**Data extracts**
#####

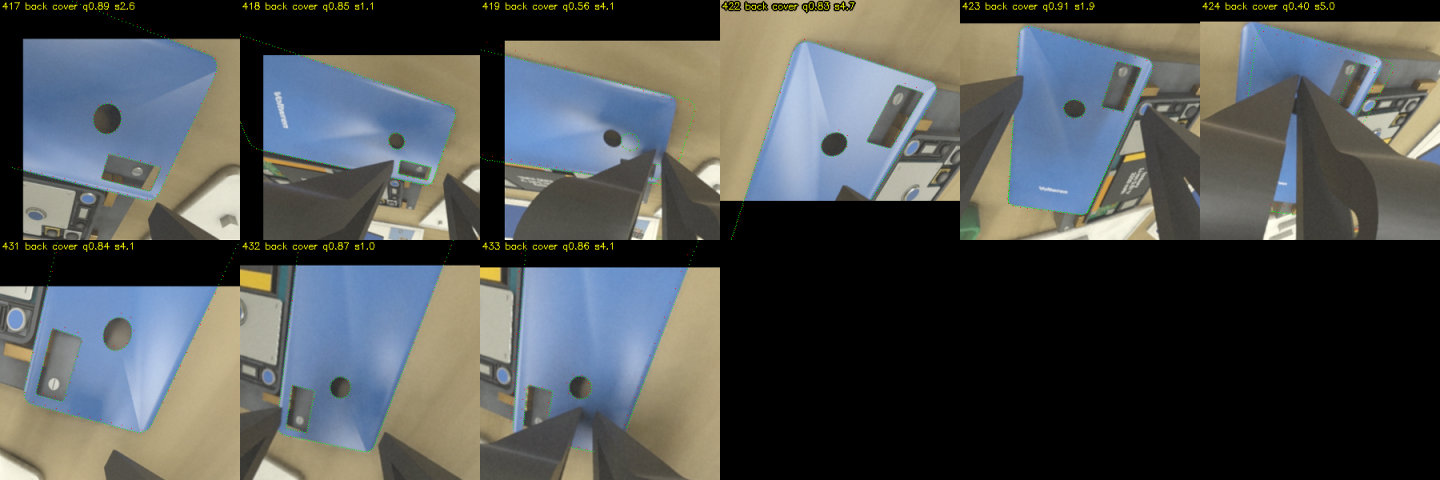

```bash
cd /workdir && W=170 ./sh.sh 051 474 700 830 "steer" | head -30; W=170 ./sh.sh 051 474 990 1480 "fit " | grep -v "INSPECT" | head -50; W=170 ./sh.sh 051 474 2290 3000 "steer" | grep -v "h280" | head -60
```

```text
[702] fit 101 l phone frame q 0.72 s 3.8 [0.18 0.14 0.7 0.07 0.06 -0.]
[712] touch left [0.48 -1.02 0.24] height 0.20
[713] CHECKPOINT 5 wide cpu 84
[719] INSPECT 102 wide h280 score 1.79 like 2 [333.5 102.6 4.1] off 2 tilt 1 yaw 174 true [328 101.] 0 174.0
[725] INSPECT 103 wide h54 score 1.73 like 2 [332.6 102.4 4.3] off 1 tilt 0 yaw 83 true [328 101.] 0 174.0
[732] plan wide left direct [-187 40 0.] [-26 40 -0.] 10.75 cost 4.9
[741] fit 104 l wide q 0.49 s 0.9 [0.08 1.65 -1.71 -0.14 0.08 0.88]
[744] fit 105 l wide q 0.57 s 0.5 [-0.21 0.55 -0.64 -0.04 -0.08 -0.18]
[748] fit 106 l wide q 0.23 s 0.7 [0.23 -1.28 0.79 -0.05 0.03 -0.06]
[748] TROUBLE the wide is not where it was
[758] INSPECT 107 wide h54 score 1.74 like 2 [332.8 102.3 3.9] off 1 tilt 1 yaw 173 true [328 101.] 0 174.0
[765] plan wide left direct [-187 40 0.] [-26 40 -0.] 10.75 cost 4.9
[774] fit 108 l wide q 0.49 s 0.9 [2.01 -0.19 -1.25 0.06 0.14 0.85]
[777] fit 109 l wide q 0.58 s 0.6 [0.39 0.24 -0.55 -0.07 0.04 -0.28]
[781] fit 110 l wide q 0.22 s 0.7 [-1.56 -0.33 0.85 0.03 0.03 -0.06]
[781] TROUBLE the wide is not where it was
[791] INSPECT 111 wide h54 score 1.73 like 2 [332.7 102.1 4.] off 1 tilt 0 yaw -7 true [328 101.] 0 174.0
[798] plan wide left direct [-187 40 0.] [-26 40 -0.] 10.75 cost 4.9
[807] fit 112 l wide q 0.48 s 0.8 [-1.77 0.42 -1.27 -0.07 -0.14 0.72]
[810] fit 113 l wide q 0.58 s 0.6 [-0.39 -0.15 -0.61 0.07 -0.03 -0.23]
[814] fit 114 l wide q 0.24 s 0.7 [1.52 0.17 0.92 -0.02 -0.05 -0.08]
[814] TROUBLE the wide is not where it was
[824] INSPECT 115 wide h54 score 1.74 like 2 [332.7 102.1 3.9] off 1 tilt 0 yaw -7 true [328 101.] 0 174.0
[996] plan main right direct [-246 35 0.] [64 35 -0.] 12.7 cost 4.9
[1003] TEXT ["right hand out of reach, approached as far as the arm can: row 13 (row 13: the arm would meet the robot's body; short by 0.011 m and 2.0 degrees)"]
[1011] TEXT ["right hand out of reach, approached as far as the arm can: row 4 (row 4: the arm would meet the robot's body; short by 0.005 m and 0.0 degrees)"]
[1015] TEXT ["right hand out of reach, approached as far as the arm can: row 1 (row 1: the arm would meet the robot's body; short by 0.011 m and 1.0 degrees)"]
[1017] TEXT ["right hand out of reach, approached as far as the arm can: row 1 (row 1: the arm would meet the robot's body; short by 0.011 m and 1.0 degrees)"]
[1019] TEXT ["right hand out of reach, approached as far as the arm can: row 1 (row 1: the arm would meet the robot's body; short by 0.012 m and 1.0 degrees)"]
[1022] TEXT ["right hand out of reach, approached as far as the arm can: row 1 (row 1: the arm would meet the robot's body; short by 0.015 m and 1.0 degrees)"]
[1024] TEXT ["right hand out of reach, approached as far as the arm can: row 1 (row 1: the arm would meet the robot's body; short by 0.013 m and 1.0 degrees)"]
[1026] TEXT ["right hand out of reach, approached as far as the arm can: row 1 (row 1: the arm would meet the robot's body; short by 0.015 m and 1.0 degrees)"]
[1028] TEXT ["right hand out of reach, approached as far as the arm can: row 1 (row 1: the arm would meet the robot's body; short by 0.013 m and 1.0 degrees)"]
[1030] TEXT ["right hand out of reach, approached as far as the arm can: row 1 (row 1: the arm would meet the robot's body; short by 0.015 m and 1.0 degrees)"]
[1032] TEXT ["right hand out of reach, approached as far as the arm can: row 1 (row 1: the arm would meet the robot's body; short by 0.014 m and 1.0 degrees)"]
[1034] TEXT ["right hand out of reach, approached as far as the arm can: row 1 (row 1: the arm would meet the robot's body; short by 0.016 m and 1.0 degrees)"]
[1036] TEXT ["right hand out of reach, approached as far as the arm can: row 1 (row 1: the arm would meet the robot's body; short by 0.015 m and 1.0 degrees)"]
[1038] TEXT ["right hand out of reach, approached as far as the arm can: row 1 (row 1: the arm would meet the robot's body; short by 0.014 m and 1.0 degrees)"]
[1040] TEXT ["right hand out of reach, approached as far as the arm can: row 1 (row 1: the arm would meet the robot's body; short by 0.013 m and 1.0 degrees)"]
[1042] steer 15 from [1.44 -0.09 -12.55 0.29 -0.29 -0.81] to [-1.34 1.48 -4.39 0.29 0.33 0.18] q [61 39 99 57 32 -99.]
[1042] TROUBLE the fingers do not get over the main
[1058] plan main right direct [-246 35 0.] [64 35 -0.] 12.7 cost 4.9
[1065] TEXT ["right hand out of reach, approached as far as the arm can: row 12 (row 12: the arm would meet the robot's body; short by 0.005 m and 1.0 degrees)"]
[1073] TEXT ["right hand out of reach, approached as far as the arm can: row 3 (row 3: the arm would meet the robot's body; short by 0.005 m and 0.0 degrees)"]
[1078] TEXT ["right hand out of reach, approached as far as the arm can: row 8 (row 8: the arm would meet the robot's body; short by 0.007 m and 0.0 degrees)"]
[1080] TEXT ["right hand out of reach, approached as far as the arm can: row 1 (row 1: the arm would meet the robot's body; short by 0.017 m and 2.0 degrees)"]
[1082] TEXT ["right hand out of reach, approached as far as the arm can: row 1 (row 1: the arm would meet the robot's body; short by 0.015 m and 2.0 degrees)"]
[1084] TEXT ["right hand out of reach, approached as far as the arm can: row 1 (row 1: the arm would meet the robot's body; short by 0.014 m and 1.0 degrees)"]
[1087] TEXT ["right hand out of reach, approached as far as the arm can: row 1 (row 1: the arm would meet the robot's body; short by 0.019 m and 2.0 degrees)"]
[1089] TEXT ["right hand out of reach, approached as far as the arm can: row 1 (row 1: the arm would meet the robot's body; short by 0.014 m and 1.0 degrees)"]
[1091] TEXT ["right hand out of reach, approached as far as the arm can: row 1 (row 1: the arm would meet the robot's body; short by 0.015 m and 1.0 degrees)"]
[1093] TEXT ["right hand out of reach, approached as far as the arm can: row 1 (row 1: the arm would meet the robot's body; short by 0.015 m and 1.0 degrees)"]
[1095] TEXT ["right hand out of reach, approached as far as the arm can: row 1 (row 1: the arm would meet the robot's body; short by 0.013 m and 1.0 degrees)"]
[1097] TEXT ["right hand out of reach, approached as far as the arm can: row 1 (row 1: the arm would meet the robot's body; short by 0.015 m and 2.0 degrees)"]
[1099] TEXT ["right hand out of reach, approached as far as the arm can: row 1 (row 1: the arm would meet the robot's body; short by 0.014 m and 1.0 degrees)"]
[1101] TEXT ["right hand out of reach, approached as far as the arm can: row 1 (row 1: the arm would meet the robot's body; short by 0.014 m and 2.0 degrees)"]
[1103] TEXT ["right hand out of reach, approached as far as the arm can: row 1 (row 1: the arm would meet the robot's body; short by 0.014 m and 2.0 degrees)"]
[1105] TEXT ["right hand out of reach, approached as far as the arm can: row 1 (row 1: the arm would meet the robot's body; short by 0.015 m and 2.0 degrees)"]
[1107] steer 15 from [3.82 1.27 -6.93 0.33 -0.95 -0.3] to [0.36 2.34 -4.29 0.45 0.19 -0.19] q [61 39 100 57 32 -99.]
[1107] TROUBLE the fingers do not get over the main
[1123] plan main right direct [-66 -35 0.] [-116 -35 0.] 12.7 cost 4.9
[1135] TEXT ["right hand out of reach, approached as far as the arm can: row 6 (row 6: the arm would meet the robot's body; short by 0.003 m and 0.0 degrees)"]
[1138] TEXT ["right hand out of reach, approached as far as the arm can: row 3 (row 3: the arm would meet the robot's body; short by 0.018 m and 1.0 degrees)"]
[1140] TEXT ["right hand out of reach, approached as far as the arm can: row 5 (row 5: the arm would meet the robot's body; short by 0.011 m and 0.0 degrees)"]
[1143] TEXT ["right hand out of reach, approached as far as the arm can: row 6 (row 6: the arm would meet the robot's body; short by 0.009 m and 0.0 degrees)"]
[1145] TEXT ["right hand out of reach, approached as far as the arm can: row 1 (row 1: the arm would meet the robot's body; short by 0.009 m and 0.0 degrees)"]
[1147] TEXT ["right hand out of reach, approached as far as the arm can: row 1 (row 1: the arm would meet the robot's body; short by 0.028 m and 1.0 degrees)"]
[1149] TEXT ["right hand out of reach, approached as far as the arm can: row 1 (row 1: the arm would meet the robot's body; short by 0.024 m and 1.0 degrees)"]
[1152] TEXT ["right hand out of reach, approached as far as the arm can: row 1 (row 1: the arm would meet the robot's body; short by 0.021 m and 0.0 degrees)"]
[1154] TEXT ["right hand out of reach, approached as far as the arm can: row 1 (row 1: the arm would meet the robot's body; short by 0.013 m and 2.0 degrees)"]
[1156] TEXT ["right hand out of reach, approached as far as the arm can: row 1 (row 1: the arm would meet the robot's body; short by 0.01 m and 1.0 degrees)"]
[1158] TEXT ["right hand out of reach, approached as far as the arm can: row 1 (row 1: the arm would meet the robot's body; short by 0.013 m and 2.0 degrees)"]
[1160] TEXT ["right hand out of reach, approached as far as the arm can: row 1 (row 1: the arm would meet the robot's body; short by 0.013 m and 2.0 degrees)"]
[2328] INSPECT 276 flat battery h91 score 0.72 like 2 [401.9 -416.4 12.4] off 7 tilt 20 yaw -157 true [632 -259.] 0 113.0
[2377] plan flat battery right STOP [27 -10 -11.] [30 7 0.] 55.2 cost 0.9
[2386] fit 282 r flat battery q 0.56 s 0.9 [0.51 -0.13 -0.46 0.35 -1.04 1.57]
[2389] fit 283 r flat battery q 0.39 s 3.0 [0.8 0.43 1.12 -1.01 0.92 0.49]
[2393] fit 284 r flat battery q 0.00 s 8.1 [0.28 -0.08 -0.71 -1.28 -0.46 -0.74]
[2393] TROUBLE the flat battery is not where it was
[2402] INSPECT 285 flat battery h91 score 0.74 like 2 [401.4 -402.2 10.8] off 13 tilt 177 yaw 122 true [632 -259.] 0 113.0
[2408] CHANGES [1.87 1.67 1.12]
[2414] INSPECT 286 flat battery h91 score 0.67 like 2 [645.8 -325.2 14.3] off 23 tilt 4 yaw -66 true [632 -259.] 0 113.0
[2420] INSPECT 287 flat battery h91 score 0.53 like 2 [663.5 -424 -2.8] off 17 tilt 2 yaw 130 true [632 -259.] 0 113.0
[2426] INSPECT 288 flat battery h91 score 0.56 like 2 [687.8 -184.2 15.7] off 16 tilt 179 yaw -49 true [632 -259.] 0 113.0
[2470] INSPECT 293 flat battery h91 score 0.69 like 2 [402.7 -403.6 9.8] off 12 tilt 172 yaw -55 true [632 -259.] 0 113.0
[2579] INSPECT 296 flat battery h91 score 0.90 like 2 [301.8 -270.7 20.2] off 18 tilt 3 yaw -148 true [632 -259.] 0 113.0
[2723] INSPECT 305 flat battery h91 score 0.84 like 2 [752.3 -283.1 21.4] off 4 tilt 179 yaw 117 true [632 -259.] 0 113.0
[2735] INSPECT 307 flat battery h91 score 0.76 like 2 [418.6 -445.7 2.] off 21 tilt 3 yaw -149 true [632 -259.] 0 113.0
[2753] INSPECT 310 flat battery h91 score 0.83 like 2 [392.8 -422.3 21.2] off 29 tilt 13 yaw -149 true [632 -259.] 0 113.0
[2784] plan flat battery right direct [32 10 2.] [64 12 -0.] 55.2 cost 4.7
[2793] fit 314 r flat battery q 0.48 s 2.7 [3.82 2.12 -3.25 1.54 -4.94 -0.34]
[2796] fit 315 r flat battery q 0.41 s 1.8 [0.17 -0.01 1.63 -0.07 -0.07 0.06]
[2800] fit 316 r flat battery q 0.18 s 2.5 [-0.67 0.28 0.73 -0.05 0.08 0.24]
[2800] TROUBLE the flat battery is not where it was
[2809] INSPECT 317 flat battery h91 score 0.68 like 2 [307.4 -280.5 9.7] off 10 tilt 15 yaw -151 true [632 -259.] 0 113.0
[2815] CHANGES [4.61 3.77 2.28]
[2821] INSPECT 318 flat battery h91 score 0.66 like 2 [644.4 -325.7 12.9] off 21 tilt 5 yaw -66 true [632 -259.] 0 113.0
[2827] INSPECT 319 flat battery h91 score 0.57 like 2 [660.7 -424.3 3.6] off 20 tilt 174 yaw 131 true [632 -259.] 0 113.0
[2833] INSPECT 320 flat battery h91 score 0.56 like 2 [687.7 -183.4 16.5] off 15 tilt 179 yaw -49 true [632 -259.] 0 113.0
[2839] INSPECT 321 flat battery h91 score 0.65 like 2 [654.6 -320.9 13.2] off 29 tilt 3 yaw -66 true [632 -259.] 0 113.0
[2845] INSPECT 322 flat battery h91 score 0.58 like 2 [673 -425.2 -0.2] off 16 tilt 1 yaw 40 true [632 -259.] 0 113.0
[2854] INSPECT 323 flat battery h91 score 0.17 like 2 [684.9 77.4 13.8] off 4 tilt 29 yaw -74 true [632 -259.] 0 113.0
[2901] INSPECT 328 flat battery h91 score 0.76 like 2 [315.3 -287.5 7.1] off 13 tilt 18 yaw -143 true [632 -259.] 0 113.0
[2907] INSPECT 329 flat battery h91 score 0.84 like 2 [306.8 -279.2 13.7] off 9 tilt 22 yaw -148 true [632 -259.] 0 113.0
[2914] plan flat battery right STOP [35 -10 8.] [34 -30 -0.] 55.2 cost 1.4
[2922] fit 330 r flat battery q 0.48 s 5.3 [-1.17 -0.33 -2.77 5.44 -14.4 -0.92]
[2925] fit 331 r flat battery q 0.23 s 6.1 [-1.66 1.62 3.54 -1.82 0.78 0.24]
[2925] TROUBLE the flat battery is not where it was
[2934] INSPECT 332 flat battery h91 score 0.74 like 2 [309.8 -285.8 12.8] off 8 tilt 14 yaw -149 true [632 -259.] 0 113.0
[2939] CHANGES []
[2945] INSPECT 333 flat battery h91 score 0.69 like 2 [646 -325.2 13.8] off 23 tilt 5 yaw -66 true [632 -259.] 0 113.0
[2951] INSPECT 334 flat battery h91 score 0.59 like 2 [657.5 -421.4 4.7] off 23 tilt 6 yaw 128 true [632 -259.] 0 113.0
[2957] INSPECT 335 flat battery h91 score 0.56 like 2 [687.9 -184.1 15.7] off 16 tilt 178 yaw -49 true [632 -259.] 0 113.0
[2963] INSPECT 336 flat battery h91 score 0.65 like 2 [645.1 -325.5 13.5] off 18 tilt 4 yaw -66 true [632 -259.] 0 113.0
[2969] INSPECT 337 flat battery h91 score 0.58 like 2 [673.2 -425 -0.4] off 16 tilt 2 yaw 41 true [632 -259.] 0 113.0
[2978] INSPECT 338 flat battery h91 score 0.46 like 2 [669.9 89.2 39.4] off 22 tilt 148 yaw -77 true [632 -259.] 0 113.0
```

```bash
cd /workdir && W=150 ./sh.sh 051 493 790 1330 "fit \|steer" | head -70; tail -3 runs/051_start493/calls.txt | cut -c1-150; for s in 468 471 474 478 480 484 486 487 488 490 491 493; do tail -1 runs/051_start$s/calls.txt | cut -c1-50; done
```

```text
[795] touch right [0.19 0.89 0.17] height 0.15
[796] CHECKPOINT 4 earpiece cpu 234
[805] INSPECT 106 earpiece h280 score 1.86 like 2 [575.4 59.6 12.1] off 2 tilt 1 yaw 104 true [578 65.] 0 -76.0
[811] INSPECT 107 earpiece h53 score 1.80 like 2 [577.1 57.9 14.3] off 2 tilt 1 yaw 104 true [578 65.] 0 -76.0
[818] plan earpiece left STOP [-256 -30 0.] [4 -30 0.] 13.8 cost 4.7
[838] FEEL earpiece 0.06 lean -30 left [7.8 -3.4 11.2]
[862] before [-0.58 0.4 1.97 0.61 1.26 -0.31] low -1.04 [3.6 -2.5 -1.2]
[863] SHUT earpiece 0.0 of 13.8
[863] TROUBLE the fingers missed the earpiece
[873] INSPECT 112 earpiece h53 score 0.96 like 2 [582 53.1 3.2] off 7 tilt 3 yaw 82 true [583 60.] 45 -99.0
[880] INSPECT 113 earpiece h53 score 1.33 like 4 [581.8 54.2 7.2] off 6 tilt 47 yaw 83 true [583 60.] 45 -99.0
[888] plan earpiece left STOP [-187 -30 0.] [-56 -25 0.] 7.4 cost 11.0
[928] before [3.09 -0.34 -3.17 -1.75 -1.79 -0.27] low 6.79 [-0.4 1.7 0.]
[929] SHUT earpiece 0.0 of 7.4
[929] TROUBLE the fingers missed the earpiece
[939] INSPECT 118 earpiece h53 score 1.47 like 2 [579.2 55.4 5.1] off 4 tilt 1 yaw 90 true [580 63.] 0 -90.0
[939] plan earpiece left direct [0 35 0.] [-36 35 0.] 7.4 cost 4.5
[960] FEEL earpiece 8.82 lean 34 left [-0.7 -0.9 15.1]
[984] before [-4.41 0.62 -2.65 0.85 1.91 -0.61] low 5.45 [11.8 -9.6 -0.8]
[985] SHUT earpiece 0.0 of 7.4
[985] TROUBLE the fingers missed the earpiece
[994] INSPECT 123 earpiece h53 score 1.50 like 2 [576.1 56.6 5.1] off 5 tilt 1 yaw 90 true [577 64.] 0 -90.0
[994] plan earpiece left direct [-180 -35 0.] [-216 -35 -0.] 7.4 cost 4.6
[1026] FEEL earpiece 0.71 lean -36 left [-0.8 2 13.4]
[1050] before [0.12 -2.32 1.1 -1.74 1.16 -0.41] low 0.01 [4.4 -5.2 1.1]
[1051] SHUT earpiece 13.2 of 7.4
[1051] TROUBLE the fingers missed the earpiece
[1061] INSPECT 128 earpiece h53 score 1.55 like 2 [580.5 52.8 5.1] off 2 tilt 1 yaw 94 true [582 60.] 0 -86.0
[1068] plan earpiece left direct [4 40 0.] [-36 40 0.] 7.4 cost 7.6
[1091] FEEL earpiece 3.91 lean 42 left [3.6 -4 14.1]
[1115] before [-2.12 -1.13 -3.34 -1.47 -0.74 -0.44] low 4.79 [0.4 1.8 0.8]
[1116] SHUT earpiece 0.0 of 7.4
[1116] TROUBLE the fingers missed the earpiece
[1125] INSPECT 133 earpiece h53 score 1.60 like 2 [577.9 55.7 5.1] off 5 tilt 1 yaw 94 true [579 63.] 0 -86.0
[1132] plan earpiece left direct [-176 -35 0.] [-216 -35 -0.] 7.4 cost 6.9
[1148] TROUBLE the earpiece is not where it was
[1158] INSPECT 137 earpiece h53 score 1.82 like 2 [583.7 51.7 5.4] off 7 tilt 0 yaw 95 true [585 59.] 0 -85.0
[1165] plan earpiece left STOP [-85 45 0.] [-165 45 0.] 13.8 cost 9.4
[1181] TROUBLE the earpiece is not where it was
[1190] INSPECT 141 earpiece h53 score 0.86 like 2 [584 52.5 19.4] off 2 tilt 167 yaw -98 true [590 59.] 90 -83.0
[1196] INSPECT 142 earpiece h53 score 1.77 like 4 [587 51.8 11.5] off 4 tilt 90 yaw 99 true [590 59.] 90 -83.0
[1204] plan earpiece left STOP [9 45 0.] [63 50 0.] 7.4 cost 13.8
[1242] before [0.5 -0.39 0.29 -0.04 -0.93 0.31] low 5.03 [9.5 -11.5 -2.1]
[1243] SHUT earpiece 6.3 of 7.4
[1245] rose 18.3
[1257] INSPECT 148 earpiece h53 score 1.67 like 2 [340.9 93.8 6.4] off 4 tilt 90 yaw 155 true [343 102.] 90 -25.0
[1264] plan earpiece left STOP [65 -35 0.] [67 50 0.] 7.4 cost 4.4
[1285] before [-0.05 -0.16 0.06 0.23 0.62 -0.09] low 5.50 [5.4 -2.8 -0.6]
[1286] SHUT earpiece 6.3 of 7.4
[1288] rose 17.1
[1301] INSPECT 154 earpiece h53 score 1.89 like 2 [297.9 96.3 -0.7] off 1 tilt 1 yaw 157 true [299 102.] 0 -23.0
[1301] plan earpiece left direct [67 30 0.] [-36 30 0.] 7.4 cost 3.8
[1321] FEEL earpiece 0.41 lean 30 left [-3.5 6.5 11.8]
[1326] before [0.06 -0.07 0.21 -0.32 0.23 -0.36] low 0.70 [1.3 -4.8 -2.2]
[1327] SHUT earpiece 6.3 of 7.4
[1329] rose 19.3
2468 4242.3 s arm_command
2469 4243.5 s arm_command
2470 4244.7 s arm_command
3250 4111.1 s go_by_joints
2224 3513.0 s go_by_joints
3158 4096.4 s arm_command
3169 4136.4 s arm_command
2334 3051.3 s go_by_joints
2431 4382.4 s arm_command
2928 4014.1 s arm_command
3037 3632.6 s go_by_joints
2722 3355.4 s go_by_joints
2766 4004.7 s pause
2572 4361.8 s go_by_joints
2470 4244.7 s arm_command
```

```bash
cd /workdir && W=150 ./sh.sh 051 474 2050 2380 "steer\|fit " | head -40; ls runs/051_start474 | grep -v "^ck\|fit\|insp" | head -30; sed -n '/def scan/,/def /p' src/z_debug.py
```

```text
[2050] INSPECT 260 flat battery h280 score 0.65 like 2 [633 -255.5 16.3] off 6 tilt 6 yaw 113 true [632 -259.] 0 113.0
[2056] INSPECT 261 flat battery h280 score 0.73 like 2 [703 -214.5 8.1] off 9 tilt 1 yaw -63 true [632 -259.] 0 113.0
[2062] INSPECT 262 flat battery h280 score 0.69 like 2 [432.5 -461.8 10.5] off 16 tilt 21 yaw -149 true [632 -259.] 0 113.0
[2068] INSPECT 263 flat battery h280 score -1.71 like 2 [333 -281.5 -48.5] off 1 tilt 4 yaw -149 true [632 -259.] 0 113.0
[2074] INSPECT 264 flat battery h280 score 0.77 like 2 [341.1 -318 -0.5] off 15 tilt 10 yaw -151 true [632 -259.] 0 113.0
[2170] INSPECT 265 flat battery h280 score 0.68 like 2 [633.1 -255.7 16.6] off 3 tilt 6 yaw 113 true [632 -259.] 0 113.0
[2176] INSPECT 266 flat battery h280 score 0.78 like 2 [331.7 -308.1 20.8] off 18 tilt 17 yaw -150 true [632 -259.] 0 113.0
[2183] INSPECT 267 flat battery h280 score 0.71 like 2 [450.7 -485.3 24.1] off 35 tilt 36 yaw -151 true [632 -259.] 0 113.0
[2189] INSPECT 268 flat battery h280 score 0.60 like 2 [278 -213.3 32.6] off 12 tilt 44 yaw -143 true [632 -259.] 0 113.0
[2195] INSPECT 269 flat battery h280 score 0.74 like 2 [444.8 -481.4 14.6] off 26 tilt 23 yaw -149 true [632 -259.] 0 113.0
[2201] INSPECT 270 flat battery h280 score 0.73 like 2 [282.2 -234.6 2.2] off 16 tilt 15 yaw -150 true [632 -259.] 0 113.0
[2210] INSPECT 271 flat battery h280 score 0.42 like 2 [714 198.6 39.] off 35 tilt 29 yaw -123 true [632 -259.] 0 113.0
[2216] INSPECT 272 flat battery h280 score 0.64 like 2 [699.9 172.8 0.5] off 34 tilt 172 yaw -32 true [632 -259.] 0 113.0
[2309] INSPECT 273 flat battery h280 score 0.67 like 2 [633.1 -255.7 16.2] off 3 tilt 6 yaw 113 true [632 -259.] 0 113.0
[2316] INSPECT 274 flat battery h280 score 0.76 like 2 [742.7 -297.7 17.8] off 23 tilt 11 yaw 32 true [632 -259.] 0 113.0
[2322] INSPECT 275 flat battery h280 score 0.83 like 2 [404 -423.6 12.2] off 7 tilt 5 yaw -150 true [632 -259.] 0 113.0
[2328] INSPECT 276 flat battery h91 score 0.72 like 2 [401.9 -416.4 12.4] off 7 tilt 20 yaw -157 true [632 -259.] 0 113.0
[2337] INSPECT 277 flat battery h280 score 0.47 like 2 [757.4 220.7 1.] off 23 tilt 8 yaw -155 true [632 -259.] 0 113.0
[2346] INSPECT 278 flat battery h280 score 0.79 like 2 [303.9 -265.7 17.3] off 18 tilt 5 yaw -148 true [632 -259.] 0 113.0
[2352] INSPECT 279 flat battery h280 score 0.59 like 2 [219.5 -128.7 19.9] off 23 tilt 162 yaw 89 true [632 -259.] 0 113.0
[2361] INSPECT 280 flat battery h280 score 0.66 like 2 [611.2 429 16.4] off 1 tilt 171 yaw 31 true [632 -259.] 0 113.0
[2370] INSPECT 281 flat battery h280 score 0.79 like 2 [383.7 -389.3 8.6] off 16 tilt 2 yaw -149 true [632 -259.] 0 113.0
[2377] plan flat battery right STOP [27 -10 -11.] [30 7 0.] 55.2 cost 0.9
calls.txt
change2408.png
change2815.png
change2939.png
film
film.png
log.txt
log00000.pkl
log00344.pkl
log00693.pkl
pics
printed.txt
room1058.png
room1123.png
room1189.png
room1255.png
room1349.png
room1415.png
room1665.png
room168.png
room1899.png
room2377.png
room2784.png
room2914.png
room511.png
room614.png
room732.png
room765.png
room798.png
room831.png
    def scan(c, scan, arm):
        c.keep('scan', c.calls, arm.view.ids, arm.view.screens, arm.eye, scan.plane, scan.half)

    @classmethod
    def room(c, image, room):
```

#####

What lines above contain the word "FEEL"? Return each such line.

[838] FEEL earpiece 0.06 lean -30 left [7.8 -3.4 11.2]
[960] FEEL earpiece 8.82 lean 34 left [-0.7 -0.9 15.1]
[1026] FEEL earpiece 0.71 lean -36 left [-0.8 2 13.4]
[1091] FEEL earpiece 3.91 lean 42 left [3.6 -4 14.1]
[1321] FEEL earpiece 0.41 lean 30 left [-3.5 6.5 11.8]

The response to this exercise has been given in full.